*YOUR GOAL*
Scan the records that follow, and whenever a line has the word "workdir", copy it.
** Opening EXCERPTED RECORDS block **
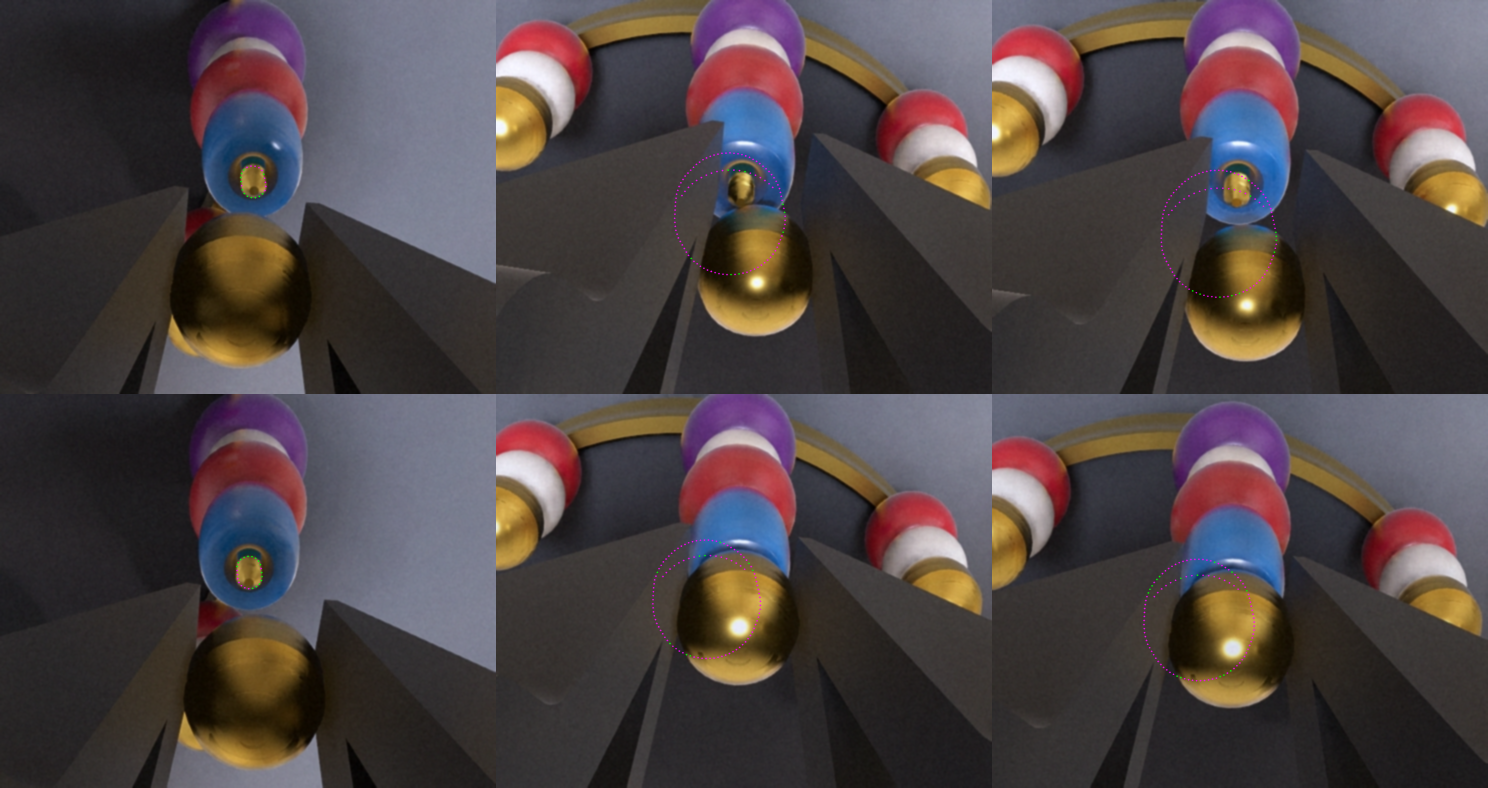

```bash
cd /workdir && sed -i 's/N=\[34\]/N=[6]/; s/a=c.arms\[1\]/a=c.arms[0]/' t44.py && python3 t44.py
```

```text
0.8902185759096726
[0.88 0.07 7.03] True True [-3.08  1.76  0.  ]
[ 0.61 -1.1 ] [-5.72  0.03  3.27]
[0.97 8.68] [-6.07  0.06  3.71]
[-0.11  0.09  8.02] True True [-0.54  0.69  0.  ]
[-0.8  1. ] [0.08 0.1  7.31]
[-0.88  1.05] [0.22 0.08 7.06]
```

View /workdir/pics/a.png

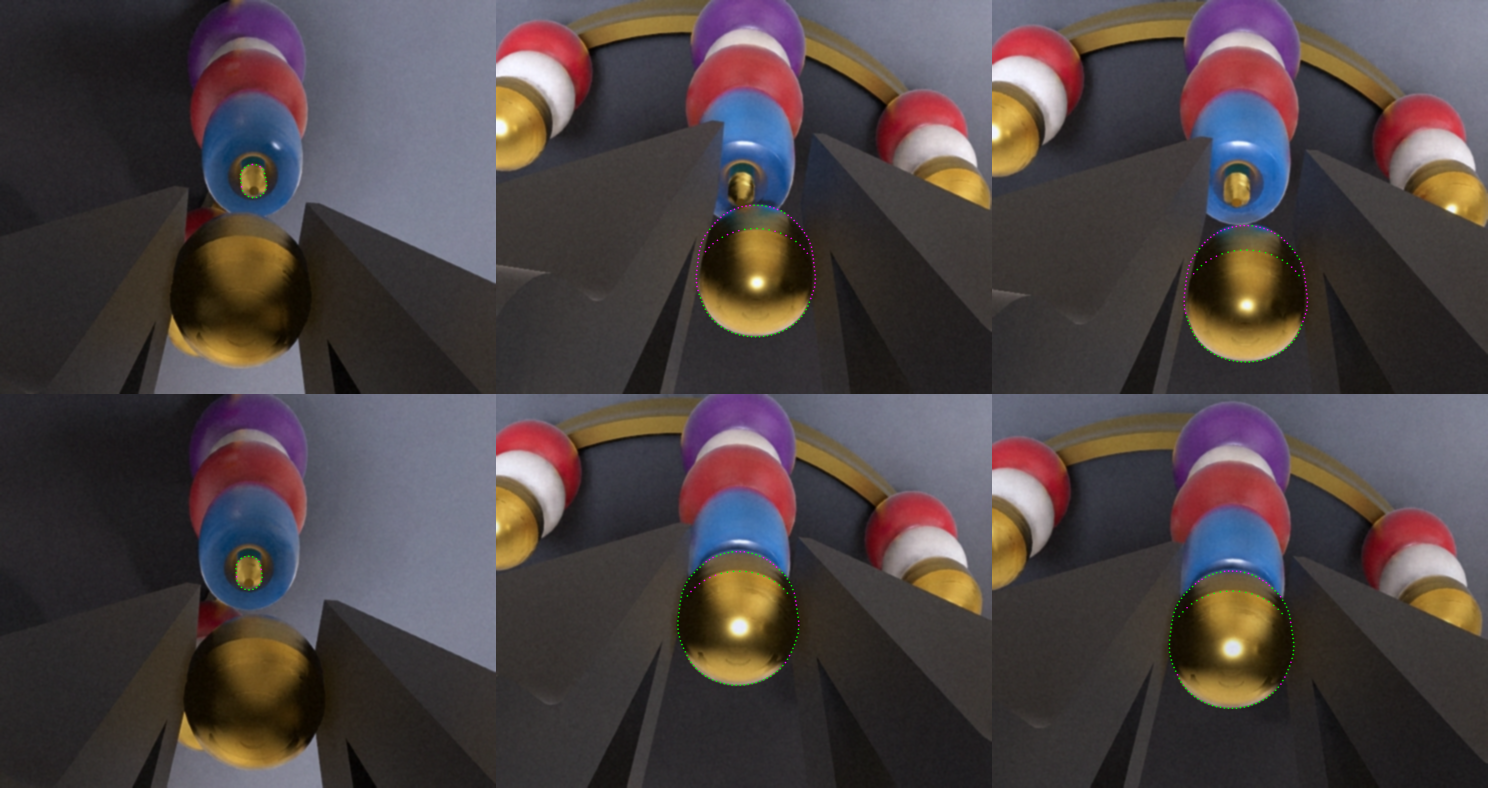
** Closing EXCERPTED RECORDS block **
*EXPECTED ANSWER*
cd /workdir && sed -i 's/N=\[34\]/N=[6]/; s/a=c.arms\[1\]/a=c.arms[0]/' t44.py && python3 t44.py
View /workdir/pics/a.png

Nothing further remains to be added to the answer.